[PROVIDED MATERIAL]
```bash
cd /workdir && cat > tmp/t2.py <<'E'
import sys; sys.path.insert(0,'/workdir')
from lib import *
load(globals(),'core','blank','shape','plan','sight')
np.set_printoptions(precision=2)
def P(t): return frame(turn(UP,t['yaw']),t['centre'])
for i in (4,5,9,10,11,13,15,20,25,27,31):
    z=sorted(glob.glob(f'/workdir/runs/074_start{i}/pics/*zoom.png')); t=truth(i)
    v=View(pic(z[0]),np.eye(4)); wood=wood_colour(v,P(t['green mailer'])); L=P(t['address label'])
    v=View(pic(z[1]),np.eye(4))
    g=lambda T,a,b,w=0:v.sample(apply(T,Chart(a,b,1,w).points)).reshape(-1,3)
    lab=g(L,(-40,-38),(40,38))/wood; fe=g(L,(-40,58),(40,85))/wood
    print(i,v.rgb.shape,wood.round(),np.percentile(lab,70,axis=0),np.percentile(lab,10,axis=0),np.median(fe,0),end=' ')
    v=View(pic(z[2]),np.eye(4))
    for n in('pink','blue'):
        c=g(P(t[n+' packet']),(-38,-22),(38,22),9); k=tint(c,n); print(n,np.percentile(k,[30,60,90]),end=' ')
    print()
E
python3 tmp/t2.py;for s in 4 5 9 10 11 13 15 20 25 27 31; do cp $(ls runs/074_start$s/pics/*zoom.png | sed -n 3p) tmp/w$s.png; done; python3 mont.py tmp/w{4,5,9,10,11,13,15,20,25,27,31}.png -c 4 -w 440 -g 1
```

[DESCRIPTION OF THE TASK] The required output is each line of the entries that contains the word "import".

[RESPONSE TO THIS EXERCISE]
import sys; sys.path.insert(0,'/workdir')
from lib import *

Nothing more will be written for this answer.